A United Kingdom-based Ghanaian Lawyer, Elizabeth Asabea Turkson, daughter of an alumnus of the Asamankese Methodist Primary School, in the Lower West Akim Municipality of the Eastern Region has refurbished a library for the school.
She also stocked it with reading books for the pupils of the Freeman A & KG and the Wesley Primary A & B Schools in Asamankese, in honor of her late father, Ambassador Yaw Bamful Turkson, a former pupil of Asamankese Methodist Primary School in the 1930 and 1940s.
At a short ceremony for the handling of the project to the school authorities, she explained that “my father took education extremely seriously and he did everything to give my brother and me a very good education and I know that he enjoyed his time at this primary school and it laid the foundation for him to go on and to have a career as a diplomat, one of the first career diplomats of Ghana….This small gesture by my brother and me is not a one-off.’
She added that more books will be supplied to the library and they might be digitized at some stage.
She also said she hopes that the children will take advantage of The Ambassador Yaw Bamful Turkson Library and will spend time going back to the basics of
reading books.
As part of the efforts to develop the school, she also set up a 9-member development committee for the Schools which is chaired by the Very Rev. Dr. Francis Acquah, who has been mandated with about six projects in the pipeline.
These projects include the construction of a 10,000-liter water poly tank project for the school, a school bus, a wall around the school premises, lavatories, and an IT lab.
Ms. Turkson further highlighted that children at the basic education levels are the future leaders in the fields they will choose to specialize in, hence the need to invest more in their education to prepare them for a better future.

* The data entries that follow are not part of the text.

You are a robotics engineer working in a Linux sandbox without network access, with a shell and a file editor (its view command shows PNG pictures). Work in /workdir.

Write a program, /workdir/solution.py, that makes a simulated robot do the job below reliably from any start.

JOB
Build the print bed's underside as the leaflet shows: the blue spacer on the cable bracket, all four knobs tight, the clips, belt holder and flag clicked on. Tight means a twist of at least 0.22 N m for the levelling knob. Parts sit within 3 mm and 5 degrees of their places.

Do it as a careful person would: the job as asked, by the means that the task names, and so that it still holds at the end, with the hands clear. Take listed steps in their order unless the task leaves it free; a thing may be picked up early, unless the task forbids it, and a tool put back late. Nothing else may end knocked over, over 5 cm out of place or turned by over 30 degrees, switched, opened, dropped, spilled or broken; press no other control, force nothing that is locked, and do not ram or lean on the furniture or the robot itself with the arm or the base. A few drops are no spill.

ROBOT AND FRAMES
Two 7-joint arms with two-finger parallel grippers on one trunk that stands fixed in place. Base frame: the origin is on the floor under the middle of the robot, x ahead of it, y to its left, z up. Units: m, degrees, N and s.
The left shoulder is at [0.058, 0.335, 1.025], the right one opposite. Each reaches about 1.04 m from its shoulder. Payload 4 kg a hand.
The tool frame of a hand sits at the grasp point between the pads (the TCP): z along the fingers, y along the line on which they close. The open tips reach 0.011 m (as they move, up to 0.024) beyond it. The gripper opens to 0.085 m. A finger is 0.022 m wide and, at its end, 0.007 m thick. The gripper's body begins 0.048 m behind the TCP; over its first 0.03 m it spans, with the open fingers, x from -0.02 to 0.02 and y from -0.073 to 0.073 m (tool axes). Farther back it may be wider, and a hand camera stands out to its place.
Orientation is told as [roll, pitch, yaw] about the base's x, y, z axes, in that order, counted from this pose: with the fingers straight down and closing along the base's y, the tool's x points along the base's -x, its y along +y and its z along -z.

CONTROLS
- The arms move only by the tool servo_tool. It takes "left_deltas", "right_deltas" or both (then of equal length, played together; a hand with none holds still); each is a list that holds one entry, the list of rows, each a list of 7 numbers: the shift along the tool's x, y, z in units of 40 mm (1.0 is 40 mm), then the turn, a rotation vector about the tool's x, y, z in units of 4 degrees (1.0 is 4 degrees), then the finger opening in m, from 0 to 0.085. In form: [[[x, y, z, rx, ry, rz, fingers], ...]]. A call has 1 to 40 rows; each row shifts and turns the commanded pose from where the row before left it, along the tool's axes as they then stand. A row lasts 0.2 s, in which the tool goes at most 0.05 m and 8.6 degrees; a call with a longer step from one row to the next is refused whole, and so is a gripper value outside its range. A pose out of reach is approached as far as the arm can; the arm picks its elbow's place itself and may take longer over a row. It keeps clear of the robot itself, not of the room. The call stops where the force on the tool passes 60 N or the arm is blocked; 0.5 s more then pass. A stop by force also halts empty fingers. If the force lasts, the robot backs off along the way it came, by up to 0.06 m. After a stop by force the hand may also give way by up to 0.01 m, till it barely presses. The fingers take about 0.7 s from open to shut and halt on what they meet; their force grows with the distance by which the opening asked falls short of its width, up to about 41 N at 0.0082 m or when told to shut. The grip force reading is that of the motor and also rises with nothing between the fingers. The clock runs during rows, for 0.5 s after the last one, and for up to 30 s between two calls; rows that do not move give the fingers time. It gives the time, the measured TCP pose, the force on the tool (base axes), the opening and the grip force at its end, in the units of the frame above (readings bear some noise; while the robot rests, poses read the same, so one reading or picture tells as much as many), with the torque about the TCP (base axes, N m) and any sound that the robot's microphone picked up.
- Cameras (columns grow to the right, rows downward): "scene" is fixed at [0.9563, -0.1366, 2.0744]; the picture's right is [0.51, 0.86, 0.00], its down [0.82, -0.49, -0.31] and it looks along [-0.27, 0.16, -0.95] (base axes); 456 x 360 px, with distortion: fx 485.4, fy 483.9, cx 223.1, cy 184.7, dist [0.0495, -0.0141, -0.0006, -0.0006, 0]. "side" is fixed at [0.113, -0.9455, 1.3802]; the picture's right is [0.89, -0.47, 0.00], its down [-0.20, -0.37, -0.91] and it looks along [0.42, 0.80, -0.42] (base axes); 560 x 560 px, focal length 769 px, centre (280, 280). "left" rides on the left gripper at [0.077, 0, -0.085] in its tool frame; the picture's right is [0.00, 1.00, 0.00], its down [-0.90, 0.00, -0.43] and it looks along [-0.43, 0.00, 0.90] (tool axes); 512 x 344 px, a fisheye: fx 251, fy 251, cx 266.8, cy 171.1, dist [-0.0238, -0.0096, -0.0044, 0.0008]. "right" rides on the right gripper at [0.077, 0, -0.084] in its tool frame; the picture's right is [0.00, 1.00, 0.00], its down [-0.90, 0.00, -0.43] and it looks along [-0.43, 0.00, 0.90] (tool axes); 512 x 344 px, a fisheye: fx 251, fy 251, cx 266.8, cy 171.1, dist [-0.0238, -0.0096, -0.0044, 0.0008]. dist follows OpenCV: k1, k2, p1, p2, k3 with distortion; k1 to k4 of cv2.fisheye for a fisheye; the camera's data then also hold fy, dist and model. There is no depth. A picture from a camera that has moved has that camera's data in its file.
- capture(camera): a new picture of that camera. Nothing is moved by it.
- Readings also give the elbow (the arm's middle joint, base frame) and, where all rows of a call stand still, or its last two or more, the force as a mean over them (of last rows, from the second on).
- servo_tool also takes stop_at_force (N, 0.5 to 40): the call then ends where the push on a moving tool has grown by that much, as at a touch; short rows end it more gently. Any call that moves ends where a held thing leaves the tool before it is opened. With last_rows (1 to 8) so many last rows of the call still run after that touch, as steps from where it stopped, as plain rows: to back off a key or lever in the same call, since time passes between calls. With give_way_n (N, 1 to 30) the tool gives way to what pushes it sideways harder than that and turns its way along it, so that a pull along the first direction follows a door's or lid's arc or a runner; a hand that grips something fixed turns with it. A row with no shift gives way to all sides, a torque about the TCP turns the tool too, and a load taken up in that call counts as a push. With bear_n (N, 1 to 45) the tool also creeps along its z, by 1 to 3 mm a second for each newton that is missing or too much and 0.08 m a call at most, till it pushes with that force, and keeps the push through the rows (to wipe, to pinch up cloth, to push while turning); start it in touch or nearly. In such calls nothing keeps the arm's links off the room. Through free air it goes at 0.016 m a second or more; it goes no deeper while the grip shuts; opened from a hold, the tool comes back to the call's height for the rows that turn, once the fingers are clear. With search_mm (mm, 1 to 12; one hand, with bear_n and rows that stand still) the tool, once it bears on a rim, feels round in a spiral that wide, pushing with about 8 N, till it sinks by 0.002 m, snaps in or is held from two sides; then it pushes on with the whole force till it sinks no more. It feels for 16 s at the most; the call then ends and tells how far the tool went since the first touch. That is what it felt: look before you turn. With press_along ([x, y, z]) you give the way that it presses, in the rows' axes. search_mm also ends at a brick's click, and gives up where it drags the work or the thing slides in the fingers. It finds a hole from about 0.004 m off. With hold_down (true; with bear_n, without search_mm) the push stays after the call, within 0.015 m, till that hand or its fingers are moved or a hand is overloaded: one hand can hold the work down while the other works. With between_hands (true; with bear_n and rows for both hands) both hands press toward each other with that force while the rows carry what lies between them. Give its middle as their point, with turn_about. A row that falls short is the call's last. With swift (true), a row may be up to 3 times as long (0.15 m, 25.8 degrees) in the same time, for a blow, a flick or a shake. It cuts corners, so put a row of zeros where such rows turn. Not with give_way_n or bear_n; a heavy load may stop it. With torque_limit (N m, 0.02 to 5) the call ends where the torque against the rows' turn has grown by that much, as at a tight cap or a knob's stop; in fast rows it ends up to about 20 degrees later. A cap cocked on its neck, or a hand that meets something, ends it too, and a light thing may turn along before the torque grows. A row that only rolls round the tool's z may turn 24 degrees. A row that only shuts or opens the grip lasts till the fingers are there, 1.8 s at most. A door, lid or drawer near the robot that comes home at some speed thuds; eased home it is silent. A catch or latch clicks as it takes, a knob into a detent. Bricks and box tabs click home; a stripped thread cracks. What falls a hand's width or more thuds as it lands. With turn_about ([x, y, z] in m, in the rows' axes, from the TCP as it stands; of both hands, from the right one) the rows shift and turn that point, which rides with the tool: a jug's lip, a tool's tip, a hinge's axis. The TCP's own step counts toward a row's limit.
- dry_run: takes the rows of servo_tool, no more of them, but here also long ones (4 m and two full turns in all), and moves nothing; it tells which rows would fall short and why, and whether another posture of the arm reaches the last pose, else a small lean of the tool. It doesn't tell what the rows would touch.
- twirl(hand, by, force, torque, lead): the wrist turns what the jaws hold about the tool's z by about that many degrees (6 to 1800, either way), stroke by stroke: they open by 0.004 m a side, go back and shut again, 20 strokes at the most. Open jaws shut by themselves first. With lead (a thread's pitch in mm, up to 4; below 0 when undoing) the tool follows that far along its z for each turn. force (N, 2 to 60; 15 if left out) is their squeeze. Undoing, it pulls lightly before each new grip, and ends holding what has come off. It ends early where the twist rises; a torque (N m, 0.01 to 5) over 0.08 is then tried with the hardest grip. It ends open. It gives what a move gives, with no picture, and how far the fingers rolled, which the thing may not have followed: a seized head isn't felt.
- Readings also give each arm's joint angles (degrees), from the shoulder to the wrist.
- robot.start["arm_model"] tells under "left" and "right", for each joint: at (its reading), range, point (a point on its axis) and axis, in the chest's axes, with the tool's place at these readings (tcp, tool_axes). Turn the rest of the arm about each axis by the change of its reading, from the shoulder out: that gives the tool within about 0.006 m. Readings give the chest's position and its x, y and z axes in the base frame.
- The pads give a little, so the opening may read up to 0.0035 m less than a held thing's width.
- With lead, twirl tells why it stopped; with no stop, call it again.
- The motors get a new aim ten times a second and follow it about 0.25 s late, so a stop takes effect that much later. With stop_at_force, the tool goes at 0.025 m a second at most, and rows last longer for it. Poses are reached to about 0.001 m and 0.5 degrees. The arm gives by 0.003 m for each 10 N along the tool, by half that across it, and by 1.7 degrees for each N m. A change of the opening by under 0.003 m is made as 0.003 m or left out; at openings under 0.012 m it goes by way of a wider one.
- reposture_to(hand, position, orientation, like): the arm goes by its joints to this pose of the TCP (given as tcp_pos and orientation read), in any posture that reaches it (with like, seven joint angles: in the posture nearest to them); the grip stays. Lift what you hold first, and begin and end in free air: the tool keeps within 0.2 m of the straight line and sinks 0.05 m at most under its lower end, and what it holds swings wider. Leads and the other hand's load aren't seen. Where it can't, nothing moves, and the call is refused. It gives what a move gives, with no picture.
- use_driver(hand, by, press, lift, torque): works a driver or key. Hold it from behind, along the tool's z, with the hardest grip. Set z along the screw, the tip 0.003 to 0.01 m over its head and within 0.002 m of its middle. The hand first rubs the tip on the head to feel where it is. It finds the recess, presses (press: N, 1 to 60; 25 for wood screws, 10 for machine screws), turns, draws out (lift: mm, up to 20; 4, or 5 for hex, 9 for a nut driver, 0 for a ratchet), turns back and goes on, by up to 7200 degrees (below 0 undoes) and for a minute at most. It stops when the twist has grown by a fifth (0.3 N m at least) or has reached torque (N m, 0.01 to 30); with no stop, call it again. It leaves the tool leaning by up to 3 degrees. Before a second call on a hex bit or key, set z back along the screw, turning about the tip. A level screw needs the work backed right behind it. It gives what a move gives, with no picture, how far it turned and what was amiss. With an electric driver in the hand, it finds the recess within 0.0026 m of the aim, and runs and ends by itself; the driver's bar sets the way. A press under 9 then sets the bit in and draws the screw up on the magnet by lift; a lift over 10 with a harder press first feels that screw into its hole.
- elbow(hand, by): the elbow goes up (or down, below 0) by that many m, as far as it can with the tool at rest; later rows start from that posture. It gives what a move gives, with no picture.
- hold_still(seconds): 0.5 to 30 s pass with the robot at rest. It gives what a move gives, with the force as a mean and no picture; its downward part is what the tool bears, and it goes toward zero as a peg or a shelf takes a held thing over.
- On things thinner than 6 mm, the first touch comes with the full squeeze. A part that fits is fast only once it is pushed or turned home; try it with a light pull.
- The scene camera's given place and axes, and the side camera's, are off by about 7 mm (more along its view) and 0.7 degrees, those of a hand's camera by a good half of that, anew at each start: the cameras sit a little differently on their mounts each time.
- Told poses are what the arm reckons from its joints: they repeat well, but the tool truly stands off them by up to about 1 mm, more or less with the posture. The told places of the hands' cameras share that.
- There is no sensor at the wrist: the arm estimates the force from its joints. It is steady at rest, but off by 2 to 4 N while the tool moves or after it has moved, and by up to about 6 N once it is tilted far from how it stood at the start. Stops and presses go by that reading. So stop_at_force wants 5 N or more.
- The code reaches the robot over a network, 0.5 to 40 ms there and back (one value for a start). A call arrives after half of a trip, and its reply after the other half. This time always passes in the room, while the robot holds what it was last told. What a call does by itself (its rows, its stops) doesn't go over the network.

The Municipal Director of Education, Eunice Amfo-Akomnor on her behalf also urged parents to complement the efforts of the school teachers to create a conducive teaching and learning environment for the children.
She further outlined some challenges confronting the school which need immediate intervention.
“Things are difficult though but we are pleading with the parents to provide some basic needs for their children, concerning teenage pregnancy, we want the Chiefs to set laws which ban children from roaming in the night attending parties and funerals, and also the parents should police their children in the house whilst the teachers also do their part in the school,” she said.
“The children too, let’s help them to inculcate the habit of reading, in so doing then we can say we are laying a good reading foundation for them, that notwithstanding, let us advise them to take good care of the books which have been brought to them so that we adequately prepare them for the BECE which is ahead,” she added.
She also called on individuals, philanthropists such as Ms. Turkson, NGOs, and the government to come to their aid.